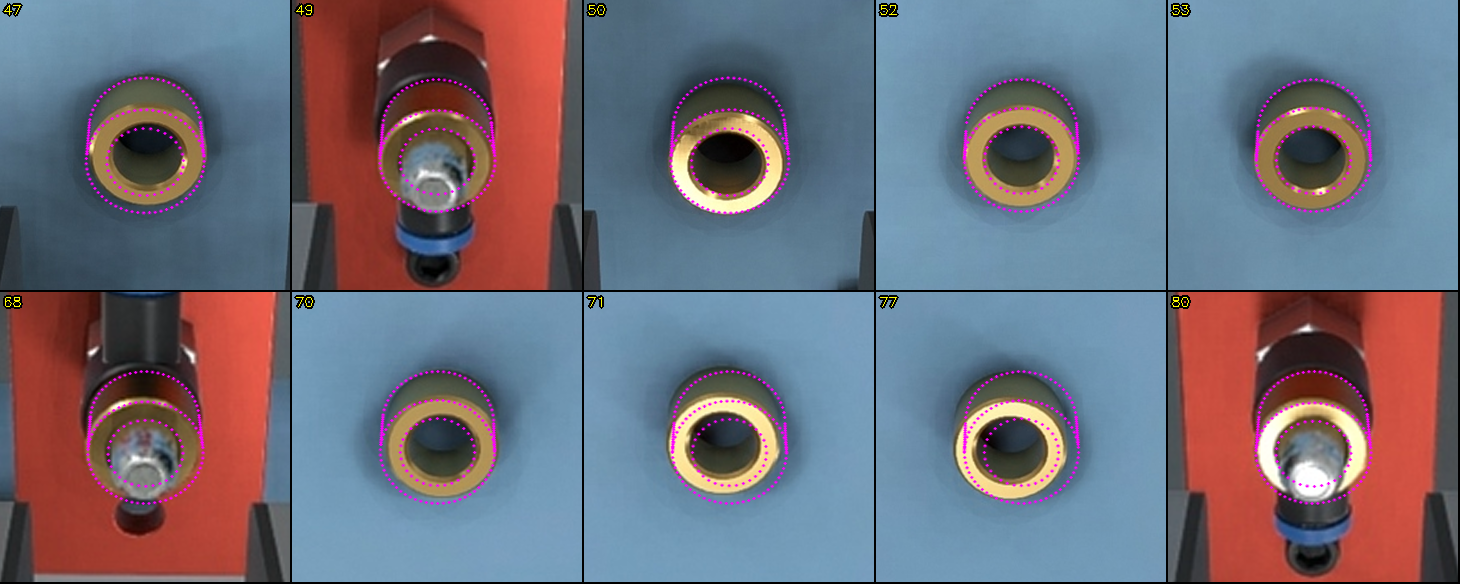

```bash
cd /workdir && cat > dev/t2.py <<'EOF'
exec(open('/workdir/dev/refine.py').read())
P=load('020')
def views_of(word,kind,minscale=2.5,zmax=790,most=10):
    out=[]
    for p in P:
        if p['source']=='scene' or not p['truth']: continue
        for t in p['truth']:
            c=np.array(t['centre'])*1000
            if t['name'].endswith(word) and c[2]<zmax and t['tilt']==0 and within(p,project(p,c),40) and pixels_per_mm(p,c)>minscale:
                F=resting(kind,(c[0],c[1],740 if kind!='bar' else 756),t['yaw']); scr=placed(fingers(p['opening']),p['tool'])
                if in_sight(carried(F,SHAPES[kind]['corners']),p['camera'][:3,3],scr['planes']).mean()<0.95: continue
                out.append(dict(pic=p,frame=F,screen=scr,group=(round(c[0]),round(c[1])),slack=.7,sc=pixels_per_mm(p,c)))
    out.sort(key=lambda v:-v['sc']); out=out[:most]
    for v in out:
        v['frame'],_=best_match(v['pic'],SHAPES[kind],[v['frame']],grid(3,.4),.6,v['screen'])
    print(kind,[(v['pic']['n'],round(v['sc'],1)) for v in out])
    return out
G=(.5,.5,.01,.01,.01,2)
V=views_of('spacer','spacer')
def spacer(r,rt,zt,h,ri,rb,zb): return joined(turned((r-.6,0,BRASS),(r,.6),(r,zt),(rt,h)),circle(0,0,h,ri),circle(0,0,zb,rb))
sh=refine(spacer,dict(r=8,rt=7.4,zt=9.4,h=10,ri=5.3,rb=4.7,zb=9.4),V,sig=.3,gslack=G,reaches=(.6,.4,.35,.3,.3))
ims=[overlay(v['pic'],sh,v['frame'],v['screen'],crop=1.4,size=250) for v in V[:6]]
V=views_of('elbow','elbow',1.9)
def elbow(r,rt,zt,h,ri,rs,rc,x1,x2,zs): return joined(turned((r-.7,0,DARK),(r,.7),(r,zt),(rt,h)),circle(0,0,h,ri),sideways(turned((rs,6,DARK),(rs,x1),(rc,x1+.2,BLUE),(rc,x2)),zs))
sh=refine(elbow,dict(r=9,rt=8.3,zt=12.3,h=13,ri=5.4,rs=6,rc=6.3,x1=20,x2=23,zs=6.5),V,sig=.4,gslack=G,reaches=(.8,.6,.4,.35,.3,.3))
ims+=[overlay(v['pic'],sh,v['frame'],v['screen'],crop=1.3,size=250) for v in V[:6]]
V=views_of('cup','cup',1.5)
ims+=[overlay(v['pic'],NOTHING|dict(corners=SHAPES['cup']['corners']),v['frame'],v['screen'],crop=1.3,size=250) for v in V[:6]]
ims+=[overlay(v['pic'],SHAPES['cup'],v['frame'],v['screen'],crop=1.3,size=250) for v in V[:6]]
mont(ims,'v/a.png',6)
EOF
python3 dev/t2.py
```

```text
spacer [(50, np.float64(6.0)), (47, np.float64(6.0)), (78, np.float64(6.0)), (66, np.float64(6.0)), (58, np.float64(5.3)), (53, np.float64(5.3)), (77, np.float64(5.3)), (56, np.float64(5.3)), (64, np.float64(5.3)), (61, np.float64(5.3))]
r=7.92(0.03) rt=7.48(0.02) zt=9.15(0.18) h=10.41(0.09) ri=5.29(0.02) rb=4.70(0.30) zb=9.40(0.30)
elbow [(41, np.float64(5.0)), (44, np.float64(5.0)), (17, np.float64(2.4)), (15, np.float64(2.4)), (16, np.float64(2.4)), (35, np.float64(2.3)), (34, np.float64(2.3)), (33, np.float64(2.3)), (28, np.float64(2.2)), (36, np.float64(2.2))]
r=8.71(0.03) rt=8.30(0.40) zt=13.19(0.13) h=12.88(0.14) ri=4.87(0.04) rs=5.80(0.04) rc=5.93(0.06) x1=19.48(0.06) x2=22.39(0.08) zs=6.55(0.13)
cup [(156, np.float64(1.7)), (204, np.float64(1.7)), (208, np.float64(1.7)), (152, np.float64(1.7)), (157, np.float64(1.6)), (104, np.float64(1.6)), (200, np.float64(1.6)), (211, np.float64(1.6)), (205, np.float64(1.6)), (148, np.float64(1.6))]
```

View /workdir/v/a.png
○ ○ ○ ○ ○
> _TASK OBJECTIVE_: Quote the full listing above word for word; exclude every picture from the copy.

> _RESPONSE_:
```bash
cd /workdir && cat > dev/t2.py <<'EOF'
exec(open('/workdir/dev/refine.py').read())
P=load('020')
def views_of(word,kind,minscale=2.5,zmax=790,most=10):
    out=[]
    for p in P:
        if p['source']=='scene' or not p['truth']: continue
        for t in p['truth']:
            c=np.array(t['centre'])*1000
            if t['name'].endswith(word) and c[2]<zmax and t['tilt']==0 and within(p,project(p,c),40) and pixels_per_mm(p,c)>minscale:
                F=resting(kind,(c[0],c[1],740 if kind!='bar' else 756),t['yaw']); scr=placed(fingers(p['opening']),p['tool'])
                if in_sight(carried(F,SHAPES[kind]['corners']),p['camera'][:3,3],scr['planes']).mean()<0.95: continue
                out.append(dict(pic=p,frame=F,screen=scr,group=(round(c[0]),round(c[1])),slack=.7,sc=pixels_per_mm(p,c)))
    out.sort(key=lambda v:-v['sc']); out=out[:most]
    for v in out:
        v['frame'],_=best_match(v['pic'],SHAPES[kind],[v['frame']],grid(3,.4),.6,v['screen'])
    print(kind,[(v['pic']['n'],round(v['sc'],1)) for v in out])
    return out
G=(.5,.5,.01,.01,.01,2)
V=views_of('spacer','spacer')
def spacer(r,rt,zt,h,ri,rb,zb): return joined(turned((r-.6,0,BRASS),(r,.6),(r,zt),(rt,h)),circle(0,0,h,ri),circle(0,0,zb,rb))
sh=refine(spacer,dict(r=8,rt=7.4,zt=9.4,h=10,ri=5.3,rb=4.7,zb=9.4),V,sig=.3,gslack=G,reaches=(.6,.4,.35,.3,.3))
ims=[overlay(v['pic'],sh,v['frame'],v['screen'],crop=1.4,size=250) for v in V[:6]]
V=views_of('elbow','elbow',1.9)
def elbow(r,rt,zt,h,ri,rs,rc,x1,x2,zs): return joined(turned((r-.7,0,DARK),(r,.7),(r,zt),(rt,h)),circle(0,0,h,ri),sideways(turned((rs,6,DARK),(rs,x1),(rc,x1+.2,BLUE),(rc,x2)),zs))
sh=refine(elbow,dict(r=9,rt=8.3,zt=12.3,h=13,ri=5.4,rs=6,rc=6.3,x1=20,x2=23,zs=6.5),V,sig=.4,gslack=G,reaches=(.8,.6,.4,.35,.3,.3))
ims+=[overlay(v['pic'],sh,v['frame'],v['screen'],crop=1.3,size=250) for v in V[:6]]
V=views_of('cup','cup',1.5)
ims+=[overlay(v['pic'],NOTHING|dict(corners=SHAPES['cup']['corners']),v['frame'],v['screen'],crop=1.3,size=250) for v in V[:6]]
ims+=[overlay(v['pic'],SHAPES['cup'],v['frame'],v['screen'],crop=1.3,size=250) for v in V[:6]]
mont(ims,'v/a.png',6)
EOF
python3 dev/t2.py
```

```text
spacer [(50, np.float64(6.0)), (47, np.float64(6.0)), (78, np.float64(6.0)), (66, np.float64(6.0)), (58, np.float64(5.3)), (53, np.float64(5.3)), (77, np.float64(5.3)), (56, np.float64(5.3)), (64, np.float64(5.3)), (61, np.float64(5.3))]
r=7.92(0.03) rt=7.48(0.02) zt=9.15(0.18) h=10.41(0.09) ri=5.29(0.02) rb=4.70(0.30) zb=9.40(0.30)
elbow [(41, np.float64(5.0)), (44, np.float64(5.0)), (17, np.float64(2.4)), (15, np.float64(2.4)), (16, np.float64(2.4)), (35, np.float64(2.3)), (34, np.float64(2.3)), (33, np.float64(2.3)), (28, np.float64(2.2)), (36, np.float64(2.2))]
r=8.71(0.03) rt=8.30(0.40) zt=13.19(0.13) h=12.88(0.14) ri=4.87(0.04) rs=5.80(0.04) rc=5.93(0.06) x1=19.48(0.06) x2=22.39(0.08) zs=6.55(0.13)
cup [(156, np.float64(1.7)), (204, np.float64(1.7)), (208, np.float64(1.7)), (152, np.float64(1.7)), (157, np.float64(1.6)), (104, np.float64(1.6)), (200, np.float64(1.6)), (211, np.float64(1.6)), (205, np.float64(1.6)), (148, np.float64(1.6))]
```

View /workdir/v/a.png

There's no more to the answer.